También la Curia, añadió el Papa, “como
todo cuerpo, como todo cuerpo humano está expuesta a las enfermedades”. En
particular, mencionó quince enfermedades con el objetivo de que los cardenales,
obispos, sacerdotes, religiosos y laicos puedan prepararse a recibir el
sacramento de la confesión antes de esta Navidad.
Así presentó el Papa estas quince
enfermedades.
La
enfermedad de sentirse “inmortal”, “inmune”, o incluso indispensable, descuidando
los controles necesarios y habituales. Una Curia que no se autocritica, que no
se actualiza, que no trata de mejorarse, es un cuerpo enfermo. ¡Una visita a un
cementerio nos podría ayudar a ver los nombres de tantas personas, de las que
en algunos casos quizá pensábamos que eran inmortales, inmunes e
indispensables!
Es la enfermedad del rico inconsciente del
Evangelio, que pensaba vivir para la eternidad (Cf. Lucas 12, 13-21) y de
quienes se convierten en dueños y superiores a todos, en vez de ponerse al
servicio de los demás. Esta enfermedad deriva con frecuencia de la patología
del poder, del “complejo de los elegidos”, del narcisismo que mira con pasión
la propia imagen y no ve la imagen de Dios impresa en el rostro de los demás,
especialmente de los más débiles y necesitados (Cf. “Evangelii Gaudium”,
197-201). El antídoto a esta epidemia es la gracia de sentirnos pecadores y de
decir con todo el corazón: “Somos siervos inútiles; hemos hecho lo que debíamos
hacer” (Lucas 17, 10).
Hay otra:
la enfermedad del “martismo”, que viene de Marta, la excesiva laboriosidad: es
decir, quienes se sumergen en el trabajo, descuidando inevitablemente “la mejor
parte”: sentarse a los pies de Jesús (cf. Lucas 10, 38-42). Por este motivo
Jesús propuso a los discípulos “descansar algo” (cf. Marcos 6, 31), pues
descuidar el necesario descanso lleva al estrés y a la agitación interior. El
tiempo de descanso de quien ha cumplido con su misión es necesario, un deber y
debe ser vivido seriamente: al transcurrir algo de tiempo con los familiares y
al respetar las vacaciones como momentos de regeneración espiritual y
física; es necesario aprender lo que enseña el Qohélet, que “hay un tiempo para
cada cosa” (3, 1-15).
Se da
también la enfermedad de la “fosilización” mental y espiritual: es
decir, de quienes tienen un corazón de piedra y son “duros de cerviz” (Hechos
de los Apóstoles 7, 51-60); de quienes, con el tiempo, pierden la serenidad
interior, la vivacidad y la audacia, y se esconden bajo documentos de papel,
convirtiéndose en en “máquinas de burocracia” y no en “hombres de Dios” (cfr.

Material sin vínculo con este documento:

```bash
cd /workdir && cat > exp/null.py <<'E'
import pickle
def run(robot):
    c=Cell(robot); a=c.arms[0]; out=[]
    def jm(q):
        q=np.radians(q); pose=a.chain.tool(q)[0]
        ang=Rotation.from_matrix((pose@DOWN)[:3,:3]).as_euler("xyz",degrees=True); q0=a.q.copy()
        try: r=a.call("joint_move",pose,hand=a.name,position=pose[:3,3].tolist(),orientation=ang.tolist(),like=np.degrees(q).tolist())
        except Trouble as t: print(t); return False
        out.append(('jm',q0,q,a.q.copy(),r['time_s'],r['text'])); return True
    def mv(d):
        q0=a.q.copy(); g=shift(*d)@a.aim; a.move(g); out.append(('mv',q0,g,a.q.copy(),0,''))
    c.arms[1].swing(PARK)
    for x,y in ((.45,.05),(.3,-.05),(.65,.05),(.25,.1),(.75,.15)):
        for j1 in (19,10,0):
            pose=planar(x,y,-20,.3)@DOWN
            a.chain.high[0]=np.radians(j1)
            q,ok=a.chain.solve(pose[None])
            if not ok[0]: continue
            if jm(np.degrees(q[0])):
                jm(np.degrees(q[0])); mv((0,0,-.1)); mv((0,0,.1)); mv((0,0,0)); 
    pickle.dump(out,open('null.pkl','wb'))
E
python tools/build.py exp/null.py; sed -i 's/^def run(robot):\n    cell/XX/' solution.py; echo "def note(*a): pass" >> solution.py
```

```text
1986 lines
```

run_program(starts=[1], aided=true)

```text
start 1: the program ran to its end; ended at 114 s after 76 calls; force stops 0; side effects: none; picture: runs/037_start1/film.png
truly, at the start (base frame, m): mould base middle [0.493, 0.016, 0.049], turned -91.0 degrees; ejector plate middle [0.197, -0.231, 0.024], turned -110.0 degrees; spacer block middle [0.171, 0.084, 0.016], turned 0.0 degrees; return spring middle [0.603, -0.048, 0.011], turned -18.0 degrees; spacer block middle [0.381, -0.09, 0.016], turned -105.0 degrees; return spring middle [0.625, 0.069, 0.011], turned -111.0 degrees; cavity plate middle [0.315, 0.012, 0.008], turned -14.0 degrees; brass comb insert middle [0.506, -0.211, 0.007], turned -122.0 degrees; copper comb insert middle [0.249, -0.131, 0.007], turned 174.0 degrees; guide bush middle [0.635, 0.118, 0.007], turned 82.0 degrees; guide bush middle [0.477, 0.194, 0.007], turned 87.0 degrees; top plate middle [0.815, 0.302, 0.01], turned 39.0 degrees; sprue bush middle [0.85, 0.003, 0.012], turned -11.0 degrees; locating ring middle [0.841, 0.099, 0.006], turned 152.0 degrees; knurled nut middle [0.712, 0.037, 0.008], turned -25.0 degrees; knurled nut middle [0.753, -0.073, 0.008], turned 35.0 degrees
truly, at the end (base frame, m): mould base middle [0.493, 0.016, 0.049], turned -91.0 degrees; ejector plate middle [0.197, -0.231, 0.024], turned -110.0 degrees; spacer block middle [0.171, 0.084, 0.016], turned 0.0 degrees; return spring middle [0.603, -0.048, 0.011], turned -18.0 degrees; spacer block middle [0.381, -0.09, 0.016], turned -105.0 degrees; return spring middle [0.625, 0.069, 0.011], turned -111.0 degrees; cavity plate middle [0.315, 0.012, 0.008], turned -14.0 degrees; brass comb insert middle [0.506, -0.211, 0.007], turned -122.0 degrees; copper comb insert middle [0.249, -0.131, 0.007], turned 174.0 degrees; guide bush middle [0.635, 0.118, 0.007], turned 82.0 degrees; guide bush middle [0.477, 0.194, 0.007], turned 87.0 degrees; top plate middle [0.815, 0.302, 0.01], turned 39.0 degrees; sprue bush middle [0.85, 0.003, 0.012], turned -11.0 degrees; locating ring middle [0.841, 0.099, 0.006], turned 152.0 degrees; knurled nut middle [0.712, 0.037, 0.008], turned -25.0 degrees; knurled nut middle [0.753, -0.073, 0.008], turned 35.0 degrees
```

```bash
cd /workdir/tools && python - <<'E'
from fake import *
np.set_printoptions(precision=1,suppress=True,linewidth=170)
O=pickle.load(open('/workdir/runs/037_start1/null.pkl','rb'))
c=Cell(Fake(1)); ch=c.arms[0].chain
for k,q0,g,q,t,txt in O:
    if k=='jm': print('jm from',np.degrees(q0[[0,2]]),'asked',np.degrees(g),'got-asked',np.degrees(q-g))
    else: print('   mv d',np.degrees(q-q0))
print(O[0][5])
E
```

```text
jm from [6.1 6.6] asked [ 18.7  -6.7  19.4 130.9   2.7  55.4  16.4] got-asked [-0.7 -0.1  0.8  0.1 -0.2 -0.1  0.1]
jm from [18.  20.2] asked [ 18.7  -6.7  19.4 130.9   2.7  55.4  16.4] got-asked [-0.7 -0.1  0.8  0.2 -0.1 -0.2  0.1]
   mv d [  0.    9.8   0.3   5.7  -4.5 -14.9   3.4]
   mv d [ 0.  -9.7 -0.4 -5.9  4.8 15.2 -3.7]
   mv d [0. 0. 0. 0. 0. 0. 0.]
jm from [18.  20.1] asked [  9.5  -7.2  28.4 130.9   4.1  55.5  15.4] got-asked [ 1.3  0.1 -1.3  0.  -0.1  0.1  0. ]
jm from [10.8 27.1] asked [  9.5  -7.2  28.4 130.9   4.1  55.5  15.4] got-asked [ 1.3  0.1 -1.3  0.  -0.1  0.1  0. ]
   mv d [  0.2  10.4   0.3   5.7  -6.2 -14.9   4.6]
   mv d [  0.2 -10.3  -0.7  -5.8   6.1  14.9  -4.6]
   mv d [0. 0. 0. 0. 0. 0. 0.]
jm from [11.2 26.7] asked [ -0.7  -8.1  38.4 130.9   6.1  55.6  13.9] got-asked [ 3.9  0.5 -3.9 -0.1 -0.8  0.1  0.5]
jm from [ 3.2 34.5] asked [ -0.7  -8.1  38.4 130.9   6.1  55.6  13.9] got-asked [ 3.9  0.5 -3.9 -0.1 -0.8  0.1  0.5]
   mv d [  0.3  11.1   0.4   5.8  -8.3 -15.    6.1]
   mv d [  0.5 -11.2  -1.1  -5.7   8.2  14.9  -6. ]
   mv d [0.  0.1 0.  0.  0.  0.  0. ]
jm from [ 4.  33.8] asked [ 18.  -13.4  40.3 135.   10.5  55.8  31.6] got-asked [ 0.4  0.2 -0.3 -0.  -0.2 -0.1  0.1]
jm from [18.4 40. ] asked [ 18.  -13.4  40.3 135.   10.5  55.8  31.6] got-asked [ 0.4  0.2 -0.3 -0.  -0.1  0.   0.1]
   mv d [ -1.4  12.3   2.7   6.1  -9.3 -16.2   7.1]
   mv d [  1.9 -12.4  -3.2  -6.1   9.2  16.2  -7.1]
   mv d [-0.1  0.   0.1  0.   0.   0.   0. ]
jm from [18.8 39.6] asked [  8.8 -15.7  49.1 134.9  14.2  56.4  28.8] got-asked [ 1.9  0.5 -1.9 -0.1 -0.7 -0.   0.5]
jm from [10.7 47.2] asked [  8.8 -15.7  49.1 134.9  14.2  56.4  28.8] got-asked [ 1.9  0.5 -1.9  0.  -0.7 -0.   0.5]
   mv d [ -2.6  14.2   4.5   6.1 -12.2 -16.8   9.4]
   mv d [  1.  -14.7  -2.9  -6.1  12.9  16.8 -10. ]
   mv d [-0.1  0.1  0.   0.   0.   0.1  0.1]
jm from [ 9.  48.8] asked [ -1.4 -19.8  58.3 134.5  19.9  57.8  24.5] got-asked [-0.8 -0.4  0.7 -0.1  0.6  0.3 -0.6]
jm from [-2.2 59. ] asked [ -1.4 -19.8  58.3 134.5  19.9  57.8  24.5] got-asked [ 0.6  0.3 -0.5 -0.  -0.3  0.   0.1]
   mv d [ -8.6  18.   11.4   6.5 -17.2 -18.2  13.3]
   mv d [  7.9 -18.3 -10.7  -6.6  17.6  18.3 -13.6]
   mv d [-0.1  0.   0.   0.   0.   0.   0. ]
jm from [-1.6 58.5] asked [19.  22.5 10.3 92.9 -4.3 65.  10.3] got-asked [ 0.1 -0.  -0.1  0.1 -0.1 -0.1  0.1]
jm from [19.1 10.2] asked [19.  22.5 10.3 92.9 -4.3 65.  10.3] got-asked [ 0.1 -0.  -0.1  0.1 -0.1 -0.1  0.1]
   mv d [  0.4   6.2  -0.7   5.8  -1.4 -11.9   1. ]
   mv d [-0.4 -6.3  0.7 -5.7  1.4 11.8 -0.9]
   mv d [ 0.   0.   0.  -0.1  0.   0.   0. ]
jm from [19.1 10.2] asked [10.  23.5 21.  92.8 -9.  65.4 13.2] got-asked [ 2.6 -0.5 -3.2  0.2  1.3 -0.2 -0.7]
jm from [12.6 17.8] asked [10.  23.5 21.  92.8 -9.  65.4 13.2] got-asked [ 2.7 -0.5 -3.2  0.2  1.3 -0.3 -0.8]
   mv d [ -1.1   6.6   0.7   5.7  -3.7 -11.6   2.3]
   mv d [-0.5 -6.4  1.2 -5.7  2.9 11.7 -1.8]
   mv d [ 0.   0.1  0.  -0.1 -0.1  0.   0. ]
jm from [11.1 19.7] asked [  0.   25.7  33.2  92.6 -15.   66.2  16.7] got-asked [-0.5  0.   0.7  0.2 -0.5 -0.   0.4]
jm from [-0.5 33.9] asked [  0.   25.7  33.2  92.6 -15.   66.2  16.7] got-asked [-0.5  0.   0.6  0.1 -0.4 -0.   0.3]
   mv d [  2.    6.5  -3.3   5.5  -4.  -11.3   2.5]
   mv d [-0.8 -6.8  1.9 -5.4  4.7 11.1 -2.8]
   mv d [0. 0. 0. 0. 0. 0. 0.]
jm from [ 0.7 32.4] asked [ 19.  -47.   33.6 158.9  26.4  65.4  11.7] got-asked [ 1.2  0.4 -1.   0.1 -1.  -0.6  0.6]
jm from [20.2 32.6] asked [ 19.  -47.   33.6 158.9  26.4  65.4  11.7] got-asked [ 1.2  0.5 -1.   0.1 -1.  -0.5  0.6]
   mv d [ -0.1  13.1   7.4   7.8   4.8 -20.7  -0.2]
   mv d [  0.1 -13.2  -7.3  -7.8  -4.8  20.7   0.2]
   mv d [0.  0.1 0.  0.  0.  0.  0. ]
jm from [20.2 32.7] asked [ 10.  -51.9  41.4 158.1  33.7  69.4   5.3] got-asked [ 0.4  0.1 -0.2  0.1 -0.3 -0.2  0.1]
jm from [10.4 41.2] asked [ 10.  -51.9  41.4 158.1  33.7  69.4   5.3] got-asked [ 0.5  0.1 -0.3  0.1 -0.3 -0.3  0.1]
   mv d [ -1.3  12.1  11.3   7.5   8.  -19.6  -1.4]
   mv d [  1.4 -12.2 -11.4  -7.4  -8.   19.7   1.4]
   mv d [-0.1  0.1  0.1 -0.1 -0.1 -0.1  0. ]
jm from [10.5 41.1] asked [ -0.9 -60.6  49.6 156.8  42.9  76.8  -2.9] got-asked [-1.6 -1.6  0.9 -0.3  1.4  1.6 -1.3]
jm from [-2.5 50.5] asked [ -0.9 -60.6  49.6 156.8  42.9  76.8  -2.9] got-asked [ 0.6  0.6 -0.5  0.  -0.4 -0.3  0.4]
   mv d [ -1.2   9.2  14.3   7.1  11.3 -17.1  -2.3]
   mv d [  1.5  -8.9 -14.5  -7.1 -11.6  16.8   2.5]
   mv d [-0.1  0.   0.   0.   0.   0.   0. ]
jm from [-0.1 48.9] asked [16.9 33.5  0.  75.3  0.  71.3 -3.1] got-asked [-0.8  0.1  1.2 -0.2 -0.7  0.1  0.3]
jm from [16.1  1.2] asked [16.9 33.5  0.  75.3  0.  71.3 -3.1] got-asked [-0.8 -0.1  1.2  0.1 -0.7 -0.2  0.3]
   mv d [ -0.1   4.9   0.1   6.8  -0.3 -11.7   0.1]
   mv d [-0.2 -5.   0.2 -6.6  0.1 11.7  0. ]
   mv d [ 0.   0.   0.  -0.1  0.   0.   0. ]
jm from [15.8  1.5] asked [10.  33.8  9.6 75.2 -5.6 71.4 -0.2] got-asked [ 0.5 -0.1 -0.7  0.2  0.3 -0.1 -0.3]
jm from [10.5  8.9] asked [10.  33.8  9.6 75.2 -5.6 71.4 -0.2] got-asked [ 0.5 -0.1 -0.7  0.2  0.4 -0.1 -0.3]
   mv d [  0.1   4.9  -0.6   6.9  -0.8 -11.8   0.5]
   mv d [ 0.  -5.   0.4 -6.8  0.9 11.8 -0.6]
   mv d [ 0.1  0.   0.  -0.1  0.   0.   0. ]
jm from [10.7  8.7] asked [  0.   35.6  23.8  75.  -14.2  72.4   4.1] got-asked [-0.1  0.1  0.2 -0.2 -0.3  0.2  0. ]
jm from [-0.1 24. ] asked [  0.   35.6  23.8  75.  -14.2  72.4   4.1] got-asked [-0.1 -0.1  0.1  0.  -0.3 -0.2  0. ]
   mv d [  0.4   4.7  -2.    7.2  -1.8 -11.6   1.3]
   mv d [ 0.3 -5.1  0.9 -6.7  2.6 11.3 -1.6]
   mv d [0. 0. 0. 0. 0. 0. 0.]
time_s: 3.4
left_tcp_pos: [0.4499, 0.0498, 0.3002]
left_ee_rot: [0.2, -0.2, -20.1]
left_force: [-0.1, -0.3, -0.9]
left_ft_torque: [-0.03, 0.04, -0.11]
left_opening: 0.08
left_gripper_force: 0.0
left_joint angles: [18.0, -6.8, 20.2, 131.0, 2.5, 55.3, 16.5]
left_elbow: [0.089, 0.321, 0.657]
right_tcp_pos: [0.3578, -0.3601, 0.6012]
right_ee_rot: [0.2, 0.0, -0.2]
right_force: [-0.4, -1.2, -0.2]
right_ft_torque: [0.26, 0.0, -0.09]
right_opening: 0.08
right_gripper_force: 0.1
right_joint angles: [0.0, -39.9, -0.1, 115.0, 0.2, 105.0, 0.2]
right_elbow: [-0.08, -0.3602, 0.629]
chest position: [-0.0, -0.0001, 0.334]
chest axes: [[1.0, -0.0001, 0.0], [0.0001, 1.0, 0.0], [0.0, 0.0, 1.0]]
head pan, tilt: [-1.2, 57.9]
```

Hebreos 3, 12). ¡Es peligroso perder la sensibilidad humana necesaria que nos
permite llorar con quienes lloran y alegrarnos con quienes se alegran! Es la
enfermedad de quienes pierden “los sentimientos de Jesús" (Cf. Filipenses
2, 5-11), pues su corazón, con el paso del tiempo, se endurece y se hace
incapaz de amar incondicionalmente al Padre y al prójimo (cf. Mateo 22, 34-40).
Ser cristiano significa “tener los mismos sentimientos de Jesucristo,
sentimientos de humildad y de entrega, de desapego y generosidad”.
La
enfermedad de una planificación excesiva y del funcionalismo: Cuando
el apóstol planifica todo minuciosamente y cree que con una perfecta
planificación todo avanza se convierte en un contable o asesor fiscal.
Prepararlo todo bien es necesario, pero sin caer nunca en la tentación de
querer encerrar y pilotar la libertad del Espíritu Santo, que siempre es más
grande, más generosa que toda planificación humana (cf. Juan 3,8). Se cae en esta enfermedad porque “siempre es más fácil y cómodo
sentarse en las propias posiciones estáticas e inmutables. En realidad, la
Iglesia es fiel al Espíritu Santo en la medida en que no busca regularlo ni
amaestrarlo… Amaestrar al Espíritu Santo… Él es frescura, fantasía, novedad”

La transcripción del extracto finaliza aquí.